Journal of Cardiovascular Magnetic Resonance volume 15, Article number: O70 (2013)
Background
The current "gold standard" CMR sequence for assessing myocardial oedema following STEMI is controversial. T2 Short-Tau Inversion Recovery (T2-STIR) is in widespread clinical use but can lack robustness. Steady state free precession oedema imaging (SSFP/ACUT2E) has emerging data to support it as a more reproducible method for oedema assessment. A novel T2 mapping method is also available to determine myocardial oedema. The potential benefit of this method is that the numerical output of the method is largely independent of myocardial motion, instrumental errors (e.g., surface coil normalisation methods). More recently, imaging early after gadolinium contrast administration (EGE) has been suggested as an alternative to detect myocardial oedema following STEMI. The aim of this study was to assess which of the CMR sequences for detecting myocardial oedema following STEMI is most robust.
Methods
40 patients day 2 following STEMI were prospectively enrolled into the study. All patients had 2 CMR scans on the same day at least 6 hours apart. 3 slices (basal, mid cavity and apical) were repeated using all 4 sequences, with identical FOV, slice thickness and parameters optimised. 1920 images were analysed offline by 2 observers blinded to other sequence analysis results. The images were analysed using semi-automated software, and the myocardial oedema was expressed as a mass (g). Inter-observer, intra-observer and inter-scan agreement was assessed using the Bland Altman method. Variability was calculated as 1-intraclass correlation coefficient (ICC). The difference between sequences was assessed using a 1 way ANOVA. Qualitative analysis of the infarct related artery (IRA) territory with oedema for each sequence was compared against the IRA at the time of angioplasty.
Results
The size of myocardial oedema significantly differs among the 4 sequences (p=0.0008). Bland Altman plots for inter-observer, inter-scan and intra-observer agreements were acquired for the 4 sequences. T2-STIR appears the least reproducible of the 4 techniques, with T2 mapping and EGE with the best intra, inter- observer and inter-scan agreement.

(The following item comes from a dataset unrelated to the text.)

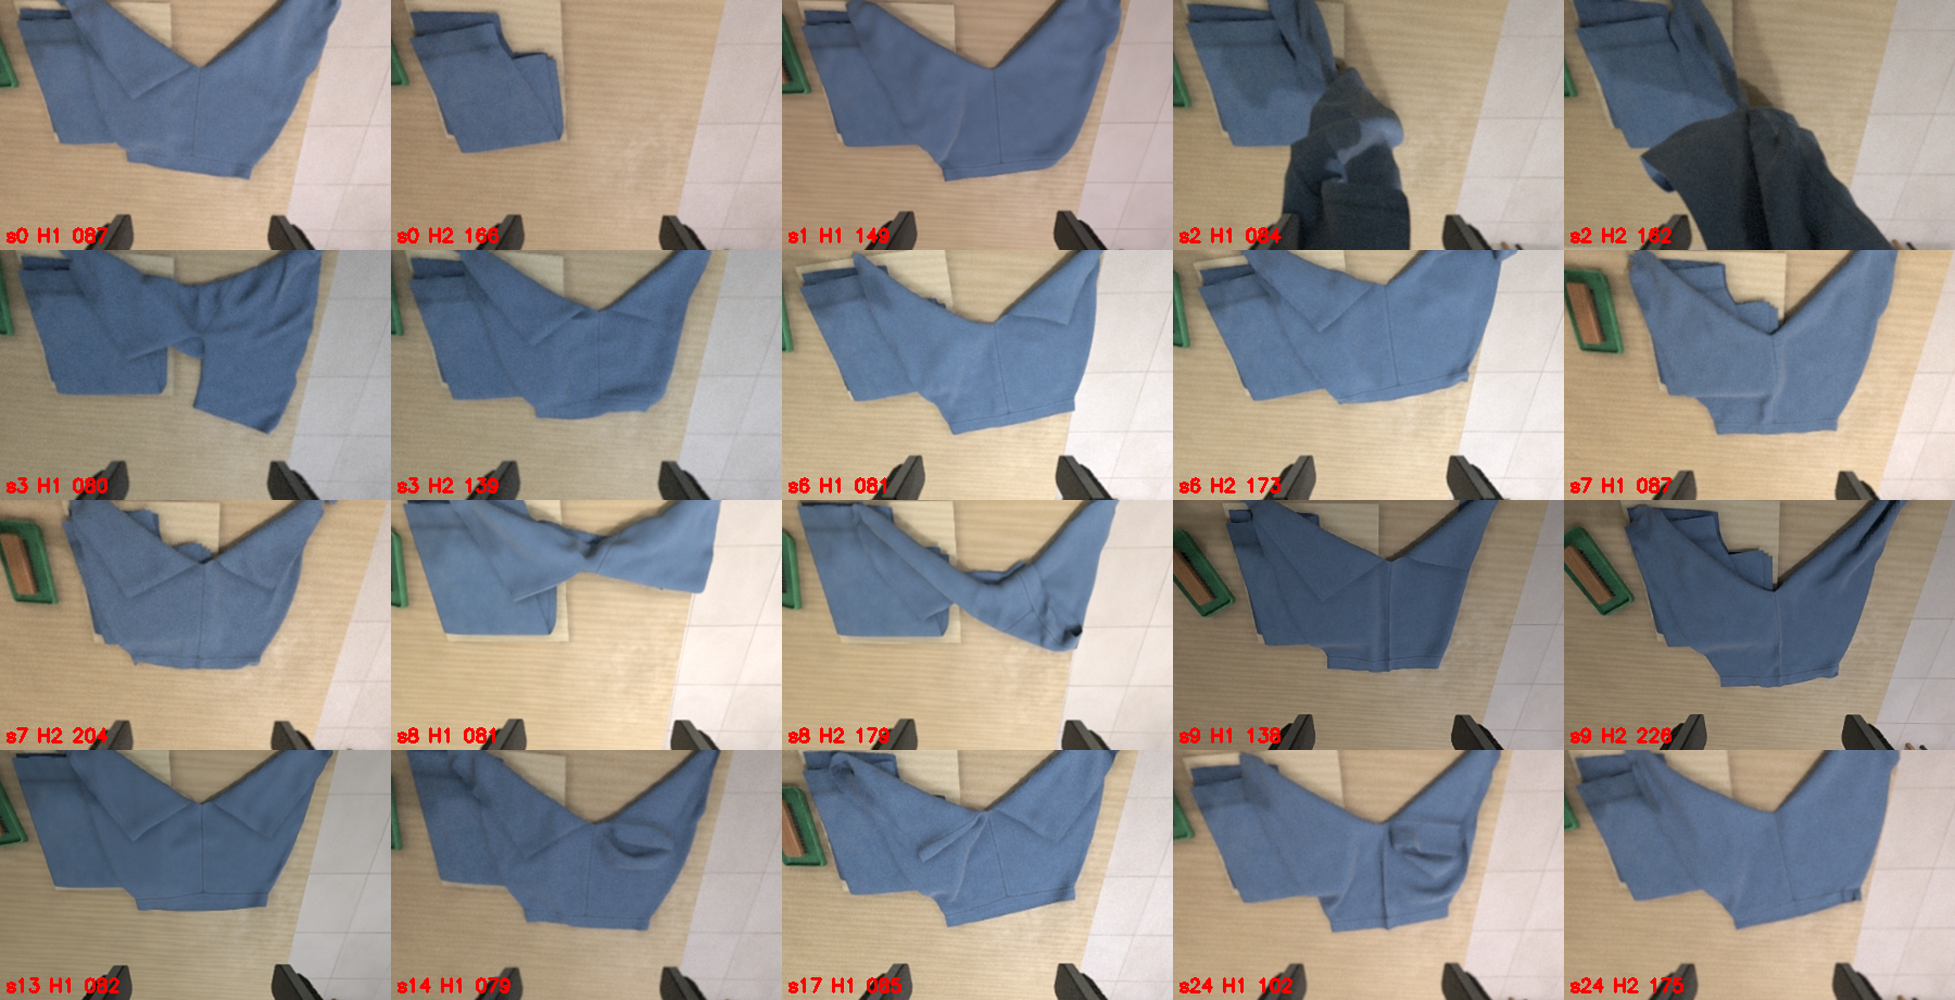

Inter-observer (T2-STIR bias -0.9 +/- 9.6; ACUT2E bias -2.5+/-6.9; T2 map bias -3.8+/-4.7; EGE bias -5.3+/-5.9).
Inter-scan (T2-STIR bias 1.5+/-5.8; ACUT2E bias -0.8+/-4.9; T2 map bias 3.1+/-4.0; EGE bias 1.1+/-4.9).
Intra-observer (T2-STIR bias 1.4+/-5.8; ACUT2E bias 0.6+/-4.7; T2 map bias 2.2+/-3.1, EGE bias 1.7+/-2.9).
Variability was lowest for T2 mapping, followed by EGE (Figure 2).
On qualitative analysis, the correct IRA was identified in 83% cases by T2-STIR, 98% by T2 map, 88% by ACUT2E and 95% by EGE.
Conclusions
The limitations of T2-STIR are well documented. This is the first study that systematically compared all available techniques to determine the most robust sequence for measuring myocardial oedema following STEMI. This study demonstrates that T2 mapping and EGE are robust methods to be used for surrogate endpoints in clinical studies.
Funding
This work is funded by the NIHR Bristol Cardiovascular Biomedical Research Unit.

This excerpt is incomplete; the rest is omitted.